Trump’s view is in direct opposition to what some Republican lawmakers have already voiced. GOP Rep. Michael Waltz, for example, told Fox News last week that “if we really want to talk about the debt and spending, it’s the entitlements program.” White House Chief of Staff Ron Klain criticized those comments on Twitter, saying “it could not be clearer” that the GOP is trying to cut Medicare and Social Security.
—Ronald Klain (@WHCOS) January 9, 2023
Republicans and Democrats have sparred over Medicare and Social Security for years, with Republicans routinely looking to cut benefits for both programs. The GOP has been vague in publicly disclosing what kind of spending they want to cut, but the Republican Study Committee’s 2023 budget proposal made it clear that the party is eyeing slashes to entitlement programs. For example, Republicans proposed converting Medicaid and Affordable Care Act subsidies to block grants, which would cut spending by $3.6 trillion over 10 years.
It’s not a new partisan fight, and advocates for seniors often point to the fact that Congress has never failed to lift the debt limit and pay Social Security benefits on time. But this year’s historically fraught House Speaker election — in which Rep. Kevin McCarthy made concessions to the far-right wing of the House in order to secure his seat — signals that this year’s deliberations may be uncommonly tight.
Republicans are upping the ante on entitlement spending pressure, but Trump’s warning comes as these programs remain almost universally popular. In a 2020 AARP poll of 1,441 adults across the political spectrum, 96% of respondents said that Social Security was either the most important government program or an important one compared with other government programs.

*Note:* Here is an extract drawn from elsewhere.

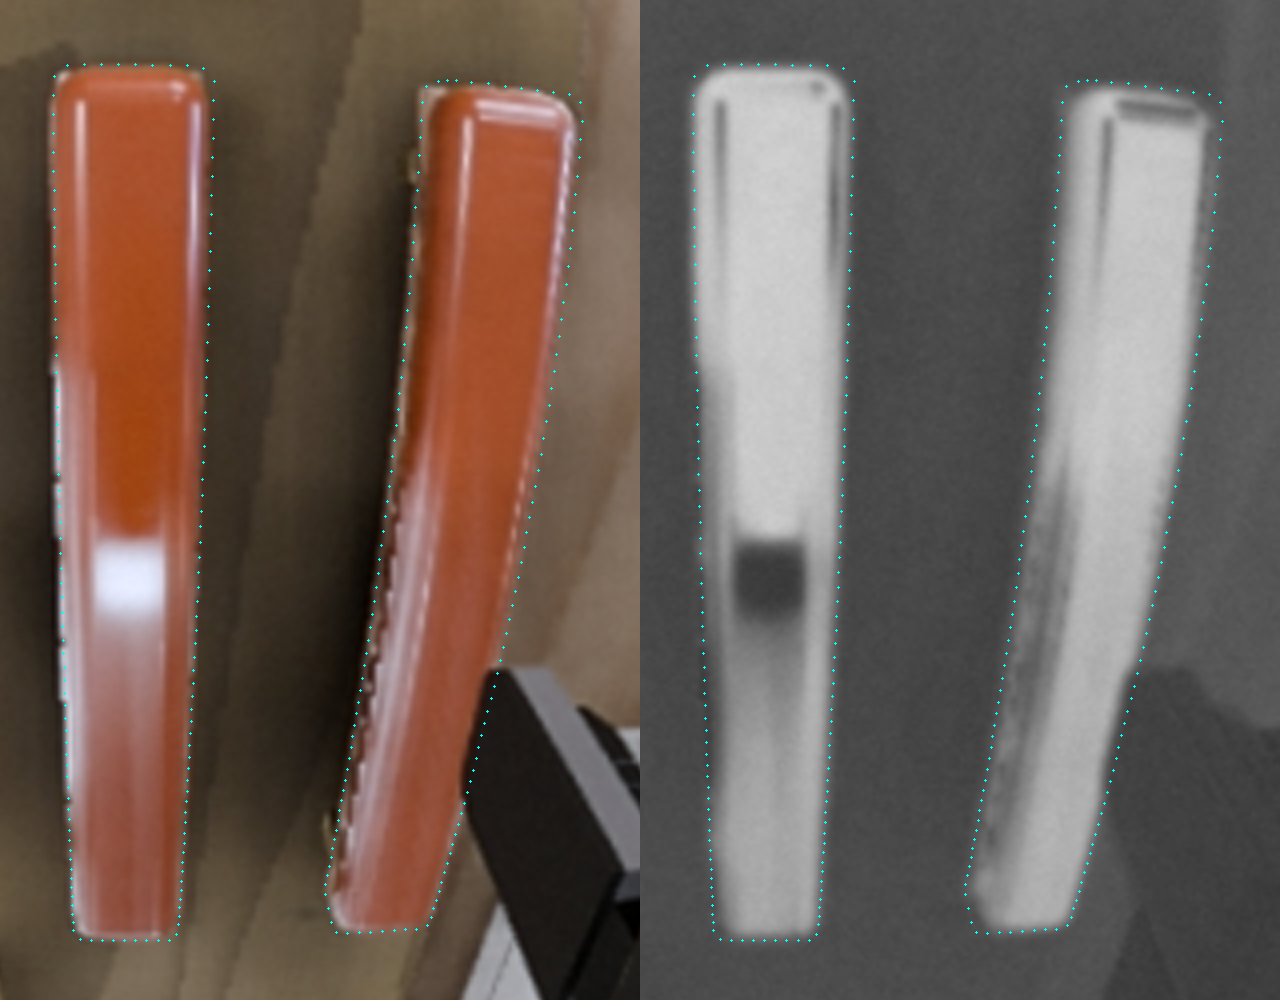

Regardless of how the negotiations play out, Treasury Secretary Janet Yellen warned Republicans that it’s vital they reach a deal. The US officially hit the debt limit on Thursday, at which point “extraordinary measures” to keep the government on top of its bills went into place, but those measures are expected to run out at some point this summer.
If that happens and Congress does not raise the debt ceiling before then, it could be catastrophic. As Insider previously reported, sending the US into default would be unprecedented and could lead to a global financial crisis and a sudden deep recession.
Democrats, and Biden, continue to maintain that raising the debt limit has historically been bipartisan, and there’s no reason it should not continue to be.
“Failure to raise the debt limit will not reduce our debt, but it would wreck the economy if it led to a default,” Rep. Don Beyer, a Democrat from Virginia, said in a statement to Insider. “Unfortunately many Republicans seem determined to find out how catastrophic a default would be through experience.”